The first three amendments were considered because of the exceptional circumstances presented by the COVID-19 pandemic and became effective immediately.

The final two amendments were considered as a part of the annual Plan review and became effective January 1, 2023.

Extends the deadline to complete a leave purchase by one year for members who return from a leave of absence in 2020 or 2021 (i.e., extending to December 31, 2022, or December 31, 2023, depending on the return date).

See the 2021 changes noted above for more information about the extension of this temporary change into 2022. 
 
Read our Frequently Asked Questions

Allows members to purchase credited service for periods of absence due to temporary layoff that were initiated in 2020 or 2021. The service can be purchased at two times contributions (member only, i.e., by a member who pays both the member and employer share of the contributions). 

See the 2021 changes noted above for more information about the extension of this temporary change into 2022. 
 
Read our Frequently Asked Questions

Reduces or eliminates the 36-month employment requirement for purchases of periods of reduced pay, subject to changes to the Income Tax Regulations. On July 2, 2020 the Department of Finance released draft regulations that set aside the 36-month employment requirement for periods of reduced pay in 2020. The Department of Finance subsequently extended these draft regulations to set aside this requirement for the 2021 year on May 20, 2021. The draft regulations have now come into force.
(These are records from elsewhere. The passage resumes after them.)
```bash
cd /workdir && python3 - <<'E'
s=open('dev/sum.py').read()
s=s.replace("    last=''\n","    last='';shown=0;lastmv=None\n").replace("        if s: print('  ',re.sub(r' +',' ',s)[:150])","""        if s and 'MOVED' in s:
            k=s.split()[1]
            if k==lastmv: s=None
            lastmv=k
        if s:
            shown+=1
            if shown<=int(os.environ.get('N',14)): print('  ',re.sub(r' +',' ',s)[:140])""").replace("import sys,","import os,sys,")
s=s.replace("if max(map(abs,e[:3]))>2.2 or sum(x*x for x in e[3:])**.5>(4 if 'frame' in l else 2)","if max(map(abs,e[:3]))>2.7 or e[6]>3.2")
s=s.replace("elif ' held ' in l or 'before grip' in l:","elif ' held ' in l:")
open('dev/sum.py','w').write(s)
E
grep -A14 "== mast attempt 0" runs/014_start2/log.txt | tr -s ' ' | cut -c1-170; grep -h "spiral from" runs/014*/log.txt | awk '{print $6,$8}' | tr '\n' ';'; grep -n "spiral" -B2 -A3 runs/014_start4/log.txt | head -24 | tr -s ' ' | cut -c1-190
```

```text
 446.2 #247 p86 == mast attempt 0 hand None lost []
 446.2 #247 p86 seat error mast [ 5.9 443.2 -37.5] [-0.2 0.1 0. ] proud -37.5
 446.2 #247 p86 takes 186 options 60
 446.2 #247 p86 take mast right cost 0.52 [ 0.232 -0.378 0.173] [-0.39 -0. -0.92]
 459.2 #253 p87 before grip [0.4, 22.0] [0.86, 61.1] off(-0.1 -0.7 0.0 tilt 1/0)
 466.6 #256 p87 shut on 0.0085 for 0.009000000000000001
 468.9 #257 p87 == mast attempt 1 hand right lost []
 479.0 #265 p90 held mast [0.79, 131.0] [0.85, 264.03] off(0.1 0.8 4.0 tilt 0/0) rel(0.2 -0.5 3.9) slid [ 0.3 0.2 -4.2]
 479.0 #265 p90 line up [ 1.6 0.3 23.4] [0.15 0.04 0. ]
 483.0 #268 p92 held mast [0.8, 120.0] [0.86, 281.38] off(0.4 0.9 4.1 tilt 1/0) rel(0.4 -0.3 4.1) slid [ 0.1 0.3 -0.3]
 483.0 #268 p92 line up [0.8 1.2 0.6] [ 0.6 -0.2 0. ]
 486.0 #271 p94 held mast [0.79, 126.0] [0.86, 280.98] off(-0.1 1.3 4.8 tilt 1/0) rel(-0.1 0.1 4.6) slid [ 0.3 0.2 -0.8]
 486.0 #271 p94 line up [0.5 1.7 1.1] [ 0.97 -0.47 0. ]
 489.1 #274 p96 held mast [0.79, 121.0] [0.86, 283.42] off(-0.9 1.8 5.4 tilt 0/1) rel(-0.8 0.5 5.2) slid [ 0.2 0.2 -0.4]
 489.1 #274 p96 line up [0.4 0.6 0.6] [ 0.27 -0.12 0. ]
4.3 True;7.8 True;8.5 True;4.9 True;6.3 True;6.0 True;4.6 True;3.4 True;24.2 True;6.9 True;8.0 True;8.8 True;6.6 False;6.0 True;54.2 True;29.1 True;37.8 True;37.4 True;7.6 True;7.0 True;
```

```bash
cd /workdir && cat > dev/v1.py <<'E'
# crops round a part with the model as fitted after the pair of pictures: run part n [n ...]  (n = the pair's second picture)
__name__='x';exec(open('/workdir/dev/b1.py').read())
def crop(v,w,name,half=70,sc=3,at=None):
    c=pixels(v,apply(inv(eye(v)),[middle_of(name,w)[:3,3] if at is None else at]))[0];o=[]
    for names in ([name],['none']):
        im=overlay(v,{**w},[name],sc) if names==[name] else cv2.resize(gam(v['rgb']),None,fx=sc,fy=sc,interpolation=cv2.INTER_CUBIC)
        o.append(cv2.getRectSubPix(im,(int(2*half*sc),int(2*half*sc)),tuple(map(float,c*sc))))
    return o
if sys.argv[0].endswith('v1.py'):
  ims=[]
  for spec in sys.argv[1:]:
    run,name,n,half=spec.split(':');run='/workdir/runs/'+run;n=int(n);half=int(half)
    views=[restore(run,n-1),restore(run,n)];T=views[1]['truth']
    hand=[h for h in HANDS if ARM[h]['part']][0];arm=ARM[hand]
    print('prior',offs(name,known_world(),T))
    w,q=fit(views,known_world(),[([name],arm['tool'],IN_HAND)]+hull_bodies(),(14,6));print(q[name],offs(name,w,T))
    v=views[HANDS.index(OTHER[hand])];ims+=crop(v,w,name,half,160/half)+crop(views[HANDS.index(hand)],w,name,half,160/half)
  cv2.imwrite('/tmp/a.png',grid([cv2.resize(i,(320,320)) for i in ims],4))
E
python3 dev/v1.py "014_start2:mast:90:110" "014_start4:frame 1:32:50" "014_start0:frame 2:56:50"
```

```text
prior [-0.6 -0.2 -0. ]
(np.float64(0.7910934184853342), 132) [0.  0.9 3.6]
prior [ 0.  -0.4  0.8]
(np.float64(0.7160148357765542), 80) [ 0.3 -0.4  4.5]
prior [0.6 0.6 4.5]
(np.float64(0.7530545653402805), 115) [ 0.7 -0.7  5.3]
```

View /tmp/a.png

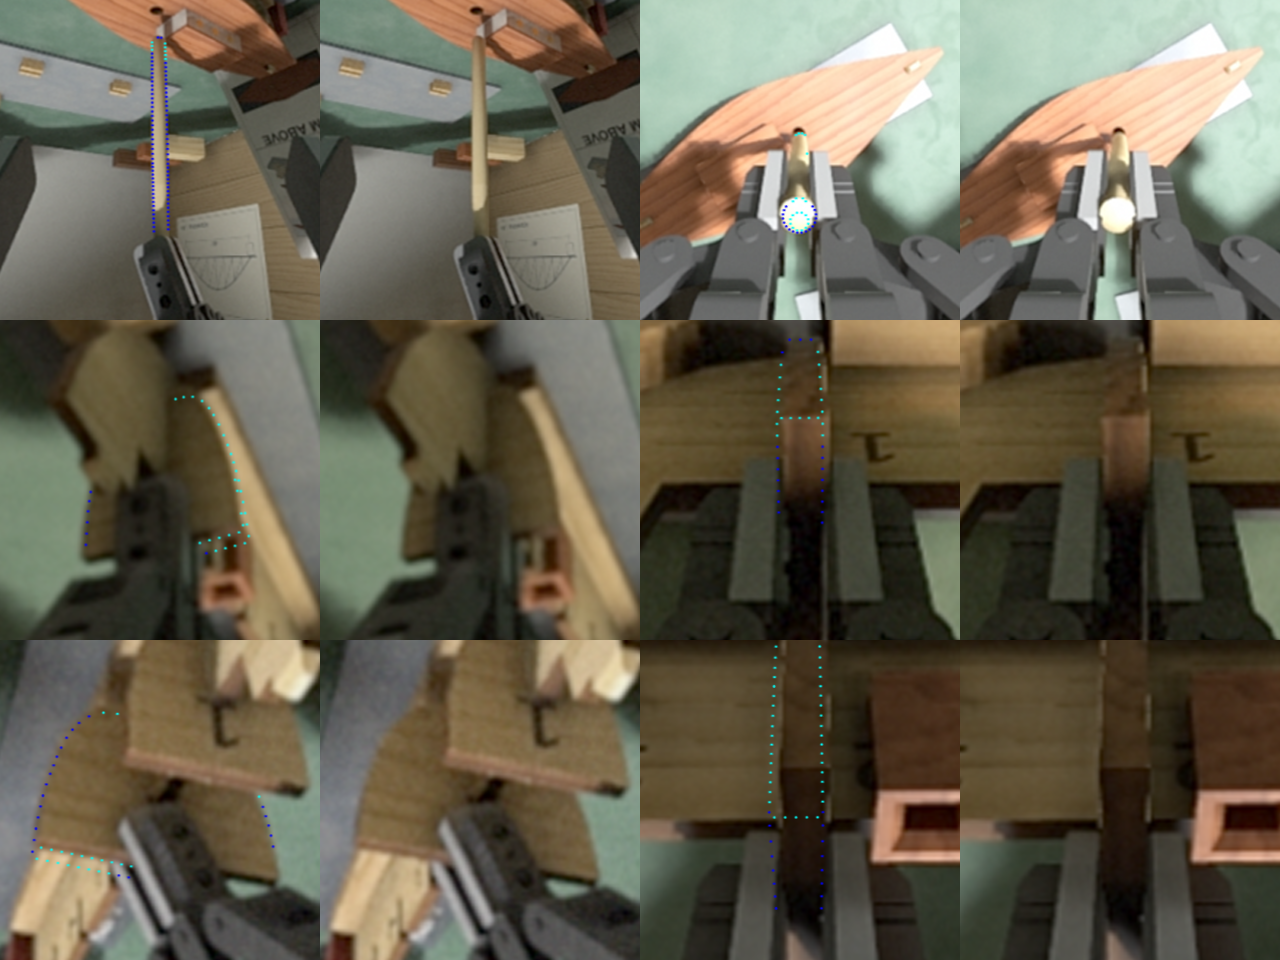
The amendment passed by the Sponsors Corporation (SC) Board on June 24, 2020 placed OMERS in a position to seamlessly adapt to the change in the employment requirement under the Income Tax Regulations. With this amendment, members are eligible to purchase periods of reduced pay in 2020 and 2021 without consideration to the 36-month employment requirement.
 
Read our Frequently Asked Questions

Removes the eligibility requirement for non-full-time employees to join the Plan so that all non-full-time employees may elect to join the Plan at any time. Enrolment in the Plan would take effect on the first day of the month after the employee’s election is received and would remain in place as long as the member continues working with their current employer.
 
This change is effective January 1, 2023.

Read our Frequently Asked Questions

Provides the option for the Sponsors Corporation (SC) Board, based on its annual assessment of the Plan’s health and viability, to reduce future inflation increases on benefits earned after December 31, 2022.

This change is effective as of January 1, 2023 and does not affect benefits earned before that date. This means that when you retire, the benefits earned on or before December 31, 2022 will be granted full indexation. Benefits earned on or after January 1, 2023 will be subject to Shared Risk Indexing, meaning that the level of indexation will depend on the SC Board’s annual assessment of the financial health of the Plan.